Besides the political and legal situation, Arco unfolded a most beautiful picture. The word ‘crisis’ in Chinese means danger but also opportunity. The process of the reformation forced us to go through a series of problem-solving sessions while forming the new school.  The lack of resources challenged the teachers to create opportunities from zero. The way the teachers handled the crisis and the wisdom in making things possible provided great examples for the students and the legacy was passed on. 


Arco had an impressive way to launch its first semester. The year Arco withdrew from Shan-Hu, nothing physical was taken away. Chung-Lin Campus was an empty house in need of all kinds of materials to make it a school. A principal from another school kindly offered some recycled desks for Arco students. Seeing the desks were not pleasing to students’ eyes, parents were willing to pay for new desks. Sun suggested that it was not necessary and predicted that children would compete for the worst ones. Parents wondered what kind of magic would happen.


By the third year our theme was “let us make a difference.” During the first week, when students saw the piles of desks n the yard, they asked if they could use them. Sun replied with a story and told students that there was going to be a chance to adopt some desks that were not perfect any more. Only those who had a heart for the poor should apply to be the master of one of these desks. Before and after pictures would be taken of the desks after one week’s time.  Students were very interested in taking the recycled desks and many asked for the worst one. In the following week, parents were amazed with their children’s passionate behavior. Students washed their desks, sanded the rugged surface, filled the cut scars and repainted anew. Letters were written to each desk to show empathy and words granted to assure their proper care in the future. It was during this kind of interaction that students learned to cherish something that seemed wretched and knew that inside every life, there could be a beautiful untold story.
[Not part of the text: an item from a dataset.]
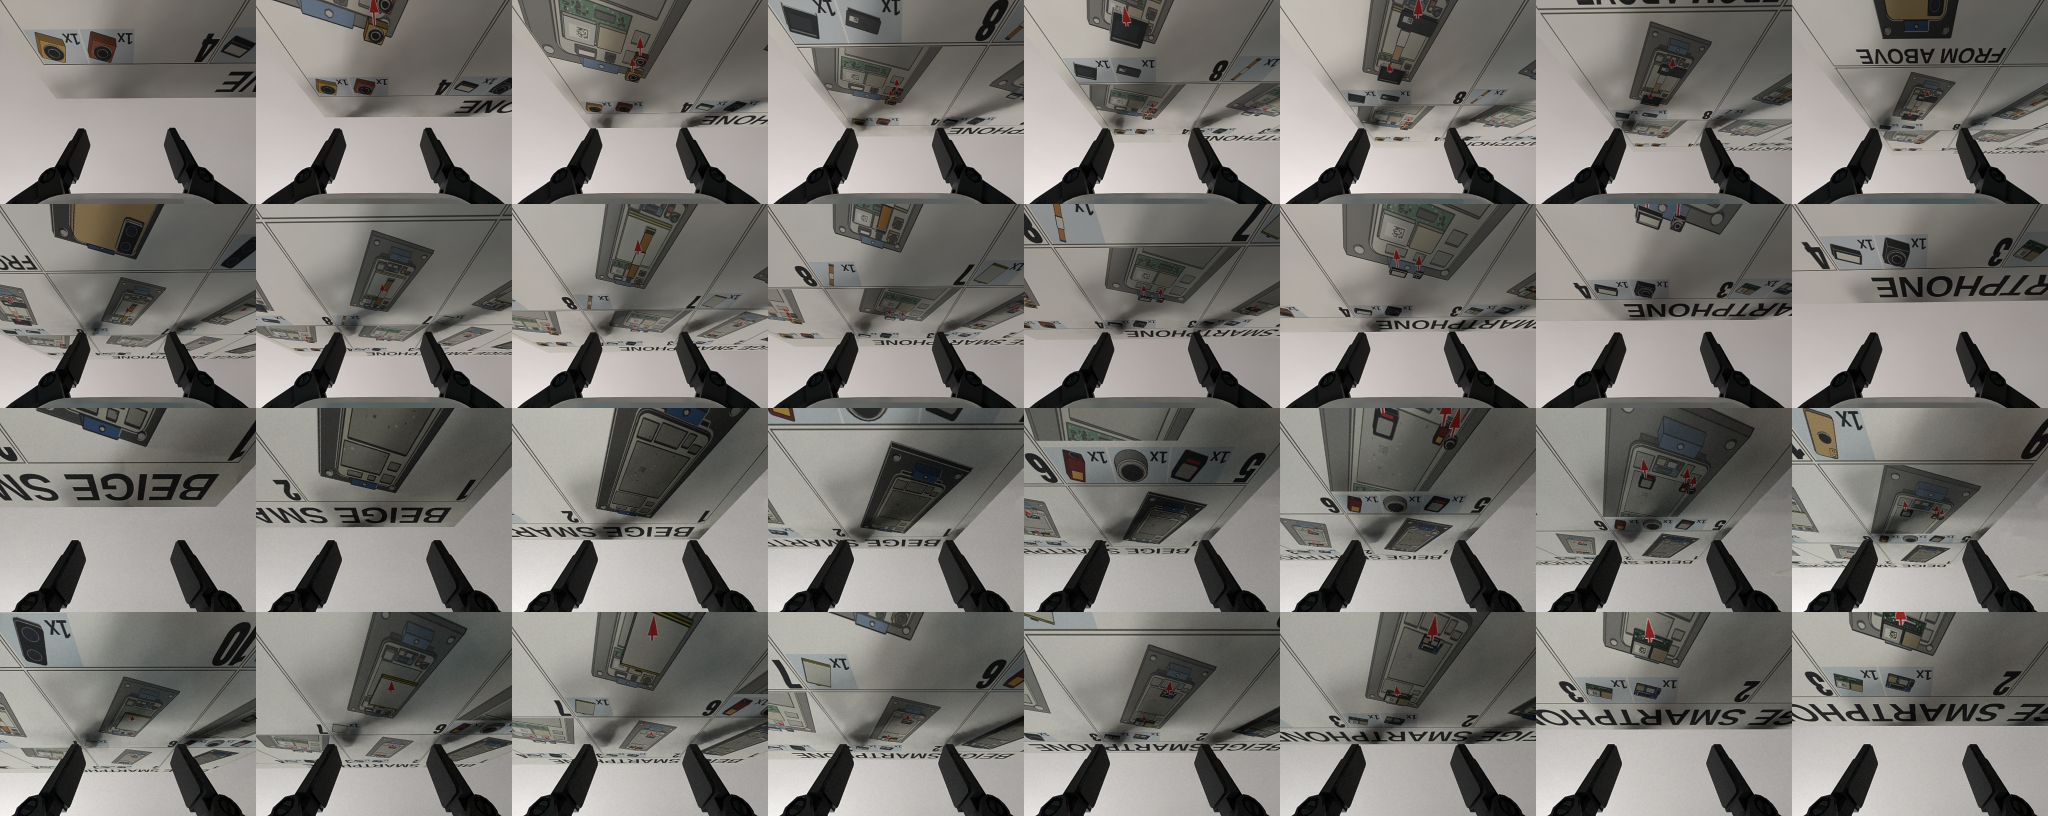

Parents came to nail the blackboard and students decorated the classroom. A field was rented to make a playground. Three former bedrooms were turned into small classrooms, the living room was designed as a multi-function hall that could be a meeting area or a place for indoor performances, and the kitchen was sometimes used for private sessions. The yard was covered as a big porch and podium set to make a stage. A large room was arranged to be the library where many students could read, and a small room was the office.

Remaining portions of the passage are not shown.